Persistent somatic symptoms (PSS) are common, functionally disruptive, and stable over time. Understanding symptom interactions may clarify transdiagnostic patterns and inform treatment. This study investigated symptom interrelations in a transdiagnostic sample to identify central symptoms and assess temporal stability.

Methods​

Patients (n = 1134; 63.5% female; mean age 50.6 ± 16.3 years) from the transdiagnostic SOMACROSS research unit were analysed regarding the Patient Health Questionnaire-15 (PHQ-15), the modified Pain Disability Index (PDI), and two items on symptom severity and impairment (EURONET-SOMA) at baseline and 6-month follow-up. Regularised partial correlation networks were compared between patients with functional somatic/mental disorders (n=316) and patients with somatic diseases (n=818), as well as across different measurements. Stability and invariance was tested with the Network Comparison Test (NCT).

Results​

Four symptom clusters emerged: gastrointestinal, musculoskeletal, cardiopulmonary, and general symptoms. Fatigue/low energy emerged as a central node linking domains. Global symptom severity and impairment (EURONET-SOMA) showed the highest connectivity. Disability in home responsibilities and recreation (PDI) bridged somatic symptoms and daily functioning. The NCT confirmed temporal stability (global strength: p = .815; structure invariance: p = .180), indicating that symptom clusters and central nodes remained consistent over time. The somatic diseases network showed significantly higher connectivity than the functional somatic/mental disorders network (global strength: p = .001), while structural invariance was not significant (p = .197).

Paywall
 
So, sick people presenting with symptoms have symptoms, and those look similar to other people presenting with symptoms. Damn. Who knew?

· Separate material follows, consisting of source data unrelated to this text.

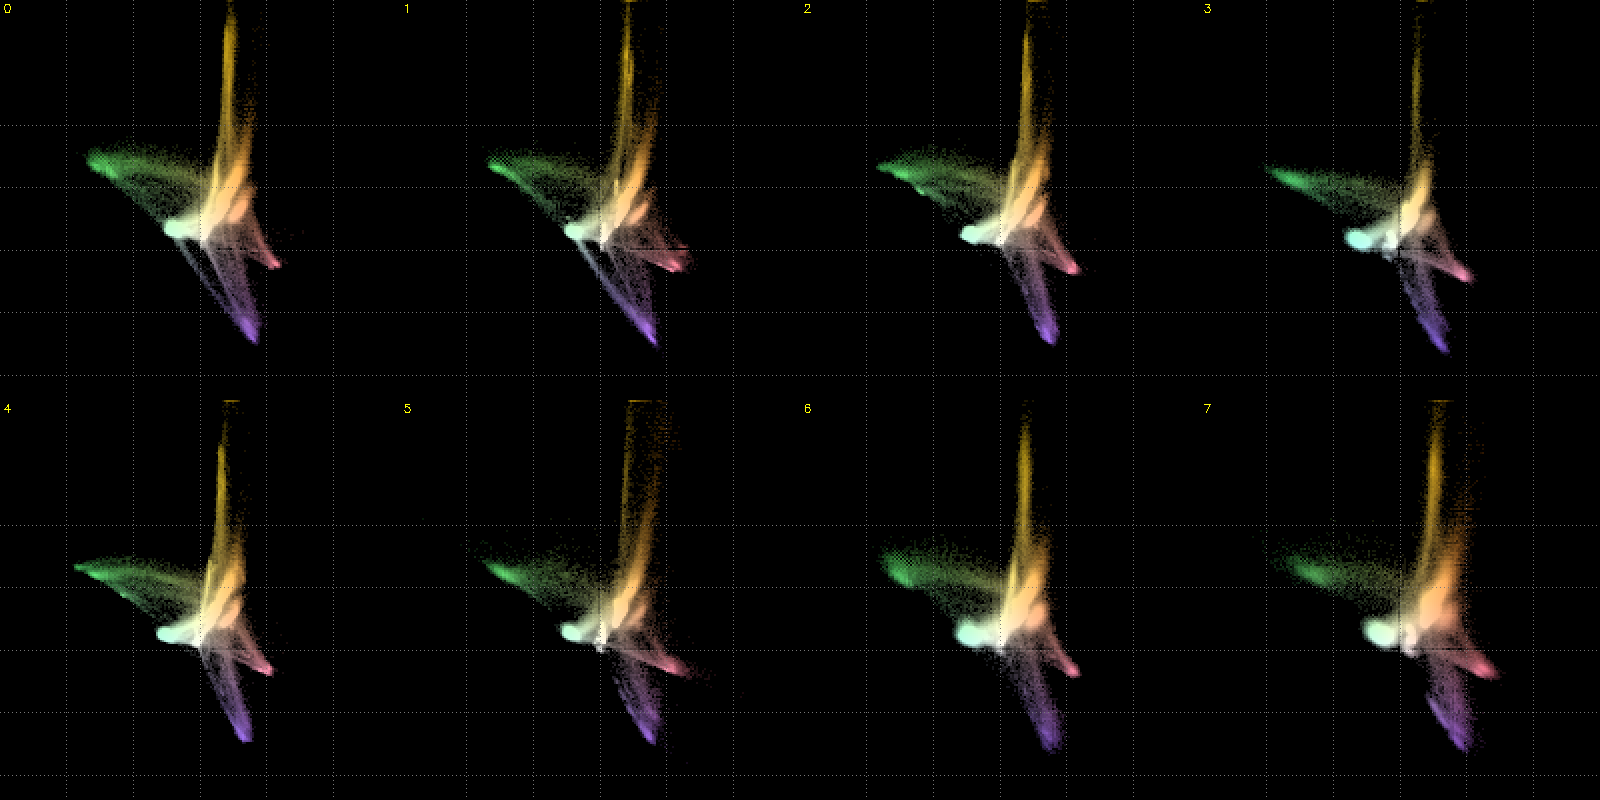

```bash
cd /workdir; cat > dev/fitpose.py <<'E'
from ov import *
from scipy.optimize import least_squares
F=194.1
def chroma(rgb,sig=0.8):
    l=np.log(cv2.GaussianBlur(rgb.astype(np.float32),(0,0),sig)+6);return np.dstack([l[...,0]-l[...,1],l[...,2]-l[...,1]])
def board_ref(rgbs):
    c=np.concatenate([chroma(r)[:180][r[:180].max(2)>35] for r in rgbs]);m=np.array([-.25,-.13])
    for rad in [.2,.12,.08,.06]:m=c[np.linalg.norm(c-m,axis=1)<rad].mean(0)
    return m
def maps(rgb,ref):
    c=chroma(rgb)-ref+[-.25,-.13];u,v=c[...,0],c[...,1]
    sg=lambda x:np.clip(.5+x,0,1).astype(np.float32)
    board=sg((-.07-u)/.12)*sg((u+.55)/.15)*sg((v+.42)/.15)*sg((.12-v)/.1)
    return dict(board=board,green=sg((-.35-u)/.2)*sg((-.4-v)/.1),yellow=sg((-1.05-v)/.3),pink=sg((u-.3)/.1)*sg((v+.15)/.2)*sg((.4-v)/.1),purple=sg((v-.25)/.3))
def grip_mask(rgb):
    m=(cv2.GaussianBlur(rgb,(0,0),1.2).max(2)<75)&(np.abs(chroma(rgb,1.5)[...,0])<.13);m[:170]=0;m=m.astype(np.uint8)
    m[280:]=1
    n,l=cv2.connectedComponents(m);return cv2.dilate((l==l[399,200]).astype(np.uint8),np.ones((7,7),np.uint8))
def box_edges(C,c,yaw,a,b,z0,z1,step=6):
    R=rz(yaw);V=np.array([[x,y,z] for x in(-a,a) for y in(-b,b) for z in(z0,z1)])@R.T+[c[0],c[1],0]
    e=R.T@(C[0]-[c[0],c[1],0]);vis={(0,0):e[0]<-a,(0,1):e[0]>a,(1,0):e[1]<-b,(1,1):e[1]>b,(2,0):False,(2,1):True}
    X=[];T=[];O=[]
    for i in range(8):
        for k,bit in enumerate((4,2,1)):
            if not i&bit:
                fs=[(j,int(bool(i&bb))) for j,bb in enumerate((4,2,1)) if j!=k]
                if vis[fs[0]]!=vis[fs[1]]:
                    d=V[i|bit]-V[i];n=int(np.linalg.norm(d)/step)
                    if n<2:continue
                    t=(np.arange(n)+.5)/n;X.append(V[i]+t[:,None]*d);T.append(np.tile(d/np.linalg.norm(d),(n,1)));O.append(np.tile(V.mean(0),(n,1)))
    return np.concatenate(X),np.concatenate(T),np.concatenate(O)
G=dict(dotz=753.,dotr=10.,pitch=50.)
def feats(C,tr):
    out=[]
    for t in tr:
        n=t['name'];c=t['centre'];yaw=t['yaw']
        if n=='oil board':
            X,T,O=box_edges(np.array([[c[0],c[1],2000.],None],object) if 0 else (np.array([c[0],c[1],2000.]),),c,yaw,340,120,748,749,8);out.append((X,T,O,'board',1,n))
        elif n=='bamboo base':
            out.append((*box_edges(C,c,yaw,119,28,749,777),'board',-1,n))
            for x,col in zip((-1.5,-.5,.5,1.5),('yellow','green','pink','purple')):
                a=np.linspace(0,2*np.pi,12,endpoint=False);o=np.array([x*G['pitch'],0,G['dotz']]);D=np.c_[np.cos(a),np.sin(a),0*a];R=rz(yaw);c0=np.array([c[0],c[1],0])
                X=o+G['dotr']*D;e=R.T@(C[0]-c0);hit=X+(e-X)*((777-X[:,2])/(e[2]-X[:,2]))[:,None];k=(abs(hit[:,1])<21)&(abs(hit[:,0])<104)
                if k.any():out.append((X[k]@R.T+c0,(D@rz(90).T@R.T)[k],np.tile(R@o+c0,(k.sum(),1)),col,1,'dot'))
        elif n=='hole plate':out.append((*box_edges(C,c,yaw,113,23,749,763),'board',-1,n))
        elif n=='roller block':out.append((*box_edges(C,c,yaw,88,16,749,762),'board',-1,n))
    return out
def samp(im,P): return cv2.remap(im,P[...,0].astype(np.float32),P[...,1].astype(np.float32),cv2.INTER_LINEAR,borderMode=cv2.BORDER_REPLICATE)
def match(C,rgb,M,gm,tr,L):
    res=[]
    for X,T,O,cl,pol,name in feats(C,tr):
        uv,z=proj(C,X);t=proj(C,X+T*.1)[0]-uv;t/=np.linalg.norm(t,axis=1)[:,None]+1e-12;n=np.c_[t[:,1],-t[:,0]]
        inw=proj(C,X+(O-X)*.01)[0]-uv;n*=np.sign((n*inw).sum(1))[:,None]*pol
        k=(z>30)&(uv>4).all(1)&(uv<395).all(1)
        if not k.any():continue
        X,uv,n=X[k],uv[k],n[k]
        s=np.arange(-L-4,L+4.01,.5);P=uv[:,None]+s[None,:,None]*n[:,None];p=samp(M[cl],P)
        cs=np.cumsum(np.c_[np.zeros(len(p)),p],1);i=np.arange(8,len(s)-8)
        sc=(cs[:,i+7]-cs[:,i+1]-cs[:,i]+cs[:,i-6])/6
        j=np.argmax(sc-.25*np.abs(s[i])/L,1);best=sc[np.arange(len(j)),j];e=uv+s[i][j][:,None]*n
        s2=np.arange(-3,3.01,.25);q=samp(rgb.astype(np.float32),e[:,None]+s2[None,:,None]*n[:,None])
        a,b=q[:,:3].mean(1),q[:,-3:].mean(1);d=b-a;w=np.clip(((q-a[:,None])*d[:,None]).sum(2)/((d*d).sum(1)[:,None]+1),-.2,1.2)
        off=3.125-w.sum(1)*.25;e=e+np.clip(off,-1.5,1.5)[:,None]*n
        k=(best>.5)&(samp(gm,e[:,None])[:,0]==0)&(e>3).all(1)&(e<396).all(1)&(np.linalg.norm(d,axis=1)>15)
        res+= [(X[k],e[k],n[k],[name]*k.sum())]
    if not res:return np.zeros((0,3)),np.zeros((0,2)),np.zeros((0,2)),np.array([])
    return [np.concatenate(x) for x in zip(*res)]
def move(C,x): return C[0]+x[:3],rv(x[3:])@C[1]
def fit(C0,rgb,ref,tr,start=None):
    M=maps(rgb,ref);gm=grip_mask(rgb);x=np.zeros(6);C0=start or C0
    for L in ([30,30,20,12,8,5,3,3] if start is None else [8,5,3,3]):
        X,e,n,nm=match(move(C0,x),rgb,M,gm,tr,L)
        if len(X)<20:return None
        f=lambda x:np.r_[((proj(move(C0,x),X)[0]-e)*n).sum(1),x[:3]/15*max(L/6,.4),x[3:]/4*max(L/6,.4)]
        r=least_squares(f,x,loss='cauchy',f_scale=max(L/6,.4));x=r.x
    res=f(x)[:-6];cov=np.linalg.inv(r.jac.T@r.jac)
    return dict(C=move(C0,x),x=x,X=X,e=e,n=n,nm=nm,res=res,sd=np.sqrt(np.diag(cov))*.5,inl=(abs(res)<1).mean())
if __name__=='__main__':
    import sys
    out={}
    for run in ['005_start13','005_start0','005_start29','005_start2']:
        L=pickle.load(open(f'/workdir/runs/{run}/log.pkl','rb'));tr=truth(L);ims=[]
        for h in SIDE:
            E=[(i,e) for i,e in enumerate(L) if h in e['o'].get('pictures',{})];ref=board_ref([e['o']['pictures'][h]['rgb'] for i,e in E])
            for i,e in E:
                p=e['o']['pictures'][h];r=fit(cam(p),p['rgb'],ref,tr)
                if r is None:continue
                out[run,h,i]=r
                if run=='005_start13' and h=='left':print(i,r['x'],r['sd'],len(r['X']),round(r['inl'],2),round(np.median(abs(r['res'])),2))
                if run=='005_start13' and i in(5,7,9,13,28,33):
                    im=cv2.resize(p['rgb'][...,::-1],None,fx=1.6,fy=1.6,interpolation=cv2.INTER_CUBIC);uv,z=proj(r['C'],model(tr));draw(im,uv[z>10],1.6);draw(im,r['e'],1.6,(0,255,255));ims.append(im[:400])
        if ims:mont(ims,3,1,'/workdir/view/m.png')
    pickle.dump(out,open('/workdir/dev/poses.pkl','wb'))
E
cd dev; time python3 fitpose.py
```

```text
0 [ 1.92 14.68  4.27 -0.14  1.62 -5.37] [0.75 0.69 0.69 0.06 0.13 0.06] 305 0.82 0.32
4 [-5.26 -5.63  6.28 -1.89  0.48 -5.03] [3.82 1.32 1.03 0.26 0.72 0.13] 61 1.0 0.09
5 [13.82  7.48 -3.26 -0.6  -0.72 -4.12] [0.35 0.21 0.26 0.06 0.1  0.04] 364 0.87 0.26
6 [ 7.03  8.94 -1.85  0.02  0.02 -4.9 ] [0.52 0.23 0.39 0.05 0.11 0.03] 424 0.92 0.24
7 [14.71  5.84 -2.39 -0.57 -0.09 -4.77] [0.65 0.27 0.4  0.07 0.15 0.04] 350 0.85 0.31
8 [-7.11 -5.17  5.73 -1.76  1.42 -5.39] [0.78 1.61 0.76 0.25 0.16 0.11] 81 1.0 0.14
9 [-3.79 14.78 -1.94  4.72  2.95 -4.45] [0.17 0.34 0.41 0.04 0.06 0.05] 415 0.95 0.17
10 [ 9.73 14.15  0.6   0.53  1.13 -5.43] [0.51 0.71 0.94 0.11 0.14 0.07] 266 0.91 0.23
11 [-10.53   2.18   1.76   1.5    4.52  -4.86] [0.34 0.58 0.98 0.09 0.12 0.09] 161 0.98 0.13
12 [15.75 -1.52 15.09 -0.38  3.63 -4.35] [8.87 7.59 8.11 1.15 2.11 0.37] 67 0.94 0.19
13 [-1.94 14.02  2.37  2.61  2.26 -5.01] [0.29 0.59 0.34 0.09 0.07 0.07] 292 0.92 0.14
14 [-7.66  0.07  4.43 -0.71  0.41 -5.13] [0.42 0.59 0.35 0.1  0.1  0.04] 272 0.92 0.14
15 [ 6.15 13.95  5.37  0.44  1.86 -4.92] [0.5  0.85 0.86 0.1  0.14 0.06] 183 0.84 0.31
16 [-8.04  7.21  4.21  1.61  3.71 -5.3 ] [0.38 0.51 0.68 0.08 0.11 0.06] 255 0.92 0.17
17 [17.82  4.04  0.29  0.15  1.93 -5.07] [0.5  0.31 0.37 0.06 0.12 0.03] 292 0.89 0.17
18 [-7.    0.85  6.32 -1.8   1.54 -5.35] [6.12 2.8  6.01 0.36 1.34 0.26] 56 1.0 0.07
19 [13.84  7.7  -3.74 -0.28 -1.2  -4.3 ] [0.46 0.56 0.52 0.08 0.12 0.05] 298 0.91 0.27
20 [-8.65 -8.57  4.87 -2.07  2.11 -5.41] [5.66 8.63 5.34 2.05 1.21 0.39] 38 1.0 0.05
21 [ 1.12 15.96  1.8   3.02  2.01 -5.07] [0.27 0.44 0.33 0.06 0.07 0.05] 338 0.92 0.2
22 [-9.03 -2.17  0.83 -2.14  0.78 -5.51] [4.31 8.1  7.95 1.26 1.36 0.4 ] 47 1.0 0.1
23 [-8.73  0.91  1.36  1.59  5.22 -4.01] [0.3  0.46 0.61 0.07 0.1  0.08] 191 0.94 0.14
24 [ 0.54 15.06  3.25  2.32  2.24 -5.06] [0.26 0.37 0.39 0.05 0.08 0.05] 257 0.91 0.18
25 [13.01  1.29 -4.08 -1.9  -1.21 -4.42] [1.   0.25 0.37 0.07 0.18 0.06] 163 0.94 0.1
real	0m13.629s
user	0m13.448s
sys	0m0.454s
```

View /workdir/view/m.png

It's almost like building models based entirely on the knowledge and subjective perception of professionals, rather than having anything to do with the patients, was a really absurdly inept and destructive to do. Almost.

Plus they created a machine that spits out as generic output the generic input they put in. Damn, that is suuuuper useful and genius and stuff. This is almost an improvement on the old reading tea leaves and stuff. Almost as smart as the very first version of ChatGPT, but not quite.

Also:
Four symptom clusters emerged: gastrointestinal, musculoskeletal, cardiopulmonary, and general symptoms
Since "the conversion disorder" is mainly focused on neurological symptoms, and so are functional models because they are essentially the same thing wearing a different hat, I guess they decided to arbitrarily relabel neurological as general? ¯\_(ツ)_/¯
Disability in home responsibilities and recreation (PDI) bridged somatic symptoms and daily functioning
Is there an actual legitimate meaning to their use of the word "bridged" here? Or it's just something that sounds sciencey enough but is just an arbitrary bullshit label?

Minor annoying is noticing how they keep using using transdiagnostic when they actually mean transdisciplinary. Again defined not based on patient properties but on properties relating entirely to them and their daily work.

They call this patient-centred medicine, because damn does someone here have a dark sense of humor, I guess.